I bambini rossi di Bisio
MILANO.Da sempre osservatore capace di ritrarre la nostra epoca con comicità graffiante e intelligente, Claudio Bisio torna in teatro con l'irresistibile e poetico 'I bambini sono di sinistra", ispirato a scritti di Michele Serra e Giorgio Terruzzi ed al concept-album del 1973, 'Storia di un impiegato, in cui Fabrizio De André rileggeva il'68 in modo amaro e disincantato. E' il racconto, quasi il diario, di un uomo come tanti, le cui pagine offrono uno scorcio sulla realtà quotidiana, buffa e drammatica, paradossale e frammentaria.
In un alternarsi molto gaberiano di parti recitate e momenti musicali, l'attore, diretto con mano leggera da Giorgio Gallione, si cala nei panni di un personaggio che decide di fare i conti con la propria vita. Incapace di raccapezzarsi nel mondo in cui vive ed irrimediabilmente in ritardo per prendere parte ai mutamenti della storia, è deluso di non aver partecipato pienamente alla contestazione del'68 e capace di farsi sfuggire pure l'appuntamento con il G8; perplesso nei confronti sia della destra sia della sinistra; pronto a rimproverare i figli soggiogati dalla tv, eppure vittima egli stesso della pubblicità e del consumismo... Di fronte all'insensato teatrino della politica contemporanea non trova di meglio che rifugiarsi nel sogno di una canzone.

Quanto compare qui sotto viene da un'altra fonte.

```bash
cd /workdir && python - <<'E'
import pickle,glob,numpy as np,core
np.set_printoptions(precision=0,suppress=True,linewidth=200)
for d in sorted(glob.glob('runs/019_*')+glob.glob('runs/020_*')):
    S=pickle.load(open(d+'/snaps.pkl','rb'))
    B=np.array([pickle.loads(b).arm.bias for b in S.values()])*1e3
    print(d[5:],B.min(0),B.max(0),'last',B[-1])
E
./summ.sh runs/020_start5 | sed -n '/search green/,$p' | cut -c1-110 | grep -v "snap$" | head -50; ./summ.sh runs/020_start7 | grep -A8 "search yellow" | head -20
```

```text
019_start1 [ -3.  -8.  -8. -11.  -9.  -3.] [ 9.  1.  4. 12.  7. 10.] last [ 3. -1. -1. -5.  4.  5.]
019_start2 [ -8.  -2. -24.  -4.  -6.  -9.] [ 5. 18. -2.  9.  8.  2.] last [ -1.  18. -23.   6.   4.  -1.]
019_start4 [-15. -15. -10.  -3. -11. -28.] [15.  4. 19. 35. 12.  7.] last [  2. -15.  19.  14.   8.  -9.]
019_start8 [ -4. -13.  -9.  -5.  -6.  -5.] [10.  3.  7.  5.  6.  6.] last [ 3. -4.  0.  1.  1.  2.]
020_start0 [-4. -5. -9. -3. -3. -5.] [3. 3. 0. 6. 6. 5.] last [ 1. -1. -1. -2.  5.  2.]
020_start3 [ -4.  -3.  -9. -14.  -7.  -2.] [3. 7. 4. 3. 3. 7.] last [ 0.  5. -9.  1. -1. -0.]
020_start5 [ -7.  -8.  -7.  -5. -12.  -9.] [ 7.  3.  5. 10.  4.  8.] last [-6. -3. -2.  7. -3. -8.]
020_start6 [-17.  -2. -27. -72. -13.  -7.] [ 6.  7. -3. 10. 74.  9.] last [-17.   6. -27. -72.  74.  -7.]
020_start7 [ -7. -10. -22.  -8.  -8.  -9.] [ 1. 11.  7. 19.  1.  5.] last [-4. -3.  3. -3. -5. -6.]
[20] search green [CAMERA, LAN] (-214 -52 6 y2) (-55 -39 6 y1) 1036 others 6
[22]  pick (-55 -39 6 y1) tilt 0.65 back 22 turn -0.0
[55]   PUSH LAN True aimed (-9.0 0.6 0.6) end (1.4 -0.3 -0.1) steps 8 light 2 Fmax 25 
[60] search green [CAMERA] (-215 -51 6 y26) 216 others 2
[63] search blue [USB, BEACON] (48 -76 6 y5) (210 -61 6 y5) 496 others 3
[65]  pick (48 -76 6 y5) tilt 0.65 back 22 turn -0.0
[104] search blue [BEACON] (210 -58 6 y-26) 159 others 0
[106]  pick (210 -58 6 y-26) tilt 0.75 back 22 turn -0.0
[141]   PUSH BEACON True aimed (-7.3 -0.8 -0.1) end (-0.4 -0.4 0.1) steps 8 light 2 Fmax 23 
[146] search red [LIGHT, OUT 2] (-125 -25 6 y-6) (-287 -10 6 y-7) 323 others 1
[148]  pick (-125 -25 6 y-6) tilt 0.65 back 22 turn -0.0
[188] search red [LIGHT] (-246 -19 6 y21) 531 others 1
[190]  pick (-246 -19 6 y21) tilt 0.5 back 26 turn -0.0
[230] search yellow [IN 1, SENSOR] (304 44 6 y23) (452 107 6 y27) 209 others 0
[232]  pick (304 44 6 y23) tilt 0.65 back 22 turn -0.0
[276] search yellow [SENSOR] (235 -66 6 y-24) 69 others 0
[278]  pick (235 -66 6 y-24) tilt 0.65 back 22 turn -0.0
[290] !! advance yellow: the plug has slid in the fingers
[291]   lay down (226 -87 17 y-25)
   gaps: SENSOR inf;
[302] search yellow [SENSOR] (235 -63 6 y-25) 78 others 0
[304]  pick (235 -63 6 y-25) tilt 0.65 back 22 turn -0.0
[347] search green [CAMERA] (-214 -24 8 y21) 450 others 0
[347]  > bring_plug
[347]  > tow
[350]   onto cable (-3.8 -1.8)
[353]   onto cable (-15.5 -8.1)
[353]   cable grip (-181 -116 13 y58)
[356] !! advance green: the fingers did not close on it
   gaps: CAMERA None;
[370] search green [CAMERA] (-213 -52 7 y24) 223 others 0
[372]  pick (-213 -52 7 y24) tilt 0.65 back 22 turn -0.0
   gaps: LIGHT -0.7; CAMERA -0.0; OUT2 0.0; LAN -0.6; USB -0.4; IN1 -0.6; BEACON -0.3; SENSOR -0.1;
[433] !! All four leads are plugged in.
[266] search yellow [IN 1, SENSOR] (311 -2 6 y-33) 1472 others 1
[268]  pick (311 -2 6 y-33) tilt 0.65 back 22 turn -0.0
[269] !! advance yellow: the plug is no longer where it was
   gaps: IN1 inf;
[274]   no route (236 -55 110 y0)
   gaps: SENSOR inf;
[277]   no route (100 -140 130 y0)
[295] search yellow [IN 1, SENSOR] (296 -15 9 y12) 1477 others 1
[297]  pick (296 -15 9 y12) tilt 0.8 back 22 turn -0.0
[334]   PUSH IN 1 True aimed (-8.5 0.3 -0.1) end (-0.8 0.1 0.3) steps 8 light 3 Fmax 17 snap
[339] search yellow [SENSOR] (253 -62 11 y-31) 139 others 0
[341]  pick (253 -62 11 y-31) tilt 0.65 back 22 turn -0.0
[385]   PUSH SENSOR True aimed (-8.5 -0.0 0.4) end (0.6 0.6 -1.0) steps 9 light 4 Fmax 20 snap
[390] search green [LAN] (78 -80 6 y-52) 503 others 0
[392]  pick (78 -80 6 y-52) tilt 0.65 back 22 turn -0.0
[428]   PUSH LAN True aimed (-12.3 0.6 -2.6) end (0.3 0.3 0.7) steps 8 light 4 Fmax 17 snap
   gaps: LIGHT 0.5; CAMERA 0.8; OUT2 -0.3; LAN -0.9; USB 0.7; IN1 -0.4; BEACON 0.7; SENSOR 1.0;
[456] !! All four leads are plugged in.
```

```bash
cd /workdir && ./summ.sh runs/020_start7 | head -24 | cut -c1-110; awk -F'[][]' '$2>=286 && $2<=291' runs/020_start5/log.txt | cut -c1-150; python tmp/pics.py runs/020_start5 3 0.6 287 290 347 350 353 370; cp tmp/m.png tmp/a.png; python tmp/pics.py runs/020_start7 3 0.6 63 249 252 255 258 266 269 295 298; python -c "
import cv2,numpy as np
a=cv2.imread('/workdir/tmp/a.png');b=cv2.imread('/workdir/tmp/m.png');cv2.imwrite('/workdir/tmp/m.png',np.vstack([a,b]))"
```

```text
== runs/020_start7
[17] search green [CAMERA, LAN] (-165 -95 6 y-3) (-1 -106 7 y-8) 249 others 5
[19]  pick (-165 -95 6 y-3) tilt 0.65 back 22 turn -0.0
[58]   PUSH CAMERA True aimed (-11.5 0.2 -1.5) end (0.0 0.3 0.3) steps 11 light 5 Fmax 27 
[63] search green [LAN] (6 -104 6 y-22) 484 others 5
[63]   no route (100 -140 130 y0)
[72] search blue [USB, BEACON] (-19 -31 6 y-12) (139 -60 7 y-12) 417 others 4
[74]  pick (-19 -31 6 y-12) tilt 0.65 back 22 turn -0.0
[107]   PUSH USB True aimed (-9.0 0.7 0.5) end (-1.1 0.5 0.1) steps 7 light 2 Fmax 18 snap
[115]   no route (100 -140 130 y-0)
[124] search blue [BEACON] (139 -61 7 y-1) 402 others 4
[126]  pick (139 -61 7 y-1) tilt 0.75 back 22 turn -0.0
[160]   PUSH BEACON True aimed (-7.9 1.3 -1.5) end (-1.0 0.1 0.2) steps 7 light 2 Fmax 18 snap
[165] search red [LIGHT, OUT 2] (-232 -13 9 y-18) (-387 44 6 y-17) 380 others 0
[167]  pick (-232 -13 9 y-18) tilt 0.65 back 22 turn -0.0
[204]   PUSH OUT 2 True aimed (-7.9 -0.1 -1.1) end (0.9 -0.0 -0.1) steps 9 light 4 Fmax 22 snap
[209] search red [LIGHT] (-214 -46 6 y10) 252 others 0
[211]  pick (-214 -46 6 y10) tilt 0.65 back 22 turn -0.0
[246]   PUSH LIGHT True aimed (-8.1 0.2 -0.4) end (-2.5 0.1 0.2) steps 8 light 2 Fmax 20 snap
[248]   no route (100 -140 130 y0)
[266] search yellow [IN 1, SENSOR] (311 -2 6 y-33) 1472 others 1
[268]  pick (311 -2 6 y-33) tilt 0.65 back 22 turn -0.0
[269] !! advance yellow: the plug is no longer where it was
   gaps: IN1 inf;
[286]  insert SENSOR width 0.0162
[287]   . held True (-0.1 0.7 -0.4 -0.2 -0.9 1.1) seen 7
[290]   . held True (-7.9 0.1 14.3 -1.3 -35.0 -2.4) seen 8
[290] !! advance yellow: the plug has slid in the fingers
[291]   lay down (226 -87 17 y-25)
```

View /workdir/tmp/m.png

Lo spettacolo scorre senza sbavature, unificando i testi - a tratti scritti più con la testa, che con il cuore - con il filo conduttore delle canzoni di De Andrè, animato da un Bisio che, su una scenografia essenziale (tavoli e sedie nere, un paio di specchi e mucchi di giornali), incalzato dalle ottime strumentiste del 'Quartetto Zelig" (Ilaria Bellia al violino, Ilaria Buzzone alla viola, Mariana Carli al violoncello, Francesca Rapetti al flauto), improvvisa (benissimo), recita (bene), canta (cosi cosi), fa sorridere e ridere, spaziando a ruota libera dalla strage di Capaci al consumismo esasperato, dalla politica americana, dall'andropausa all'omeopatia, dalla giungla delle tariffe telefoniche alla morte. E che chiude il monologo con un toccante epilogo, una sorta di poesia non in versi sui 'bambini che sono di sinistra": perché fanno i girotondi, perché tra il colore nero e il rosso preferiscono il secondo, perché se li criticano si offendono, perché non sanno cosa sia l'ordine e perché amano Babbo Natale che somiglia tanto a Carlo Marx. (f. cor.)
REPLICHE fino al 26 al Teatro Studio di Milano.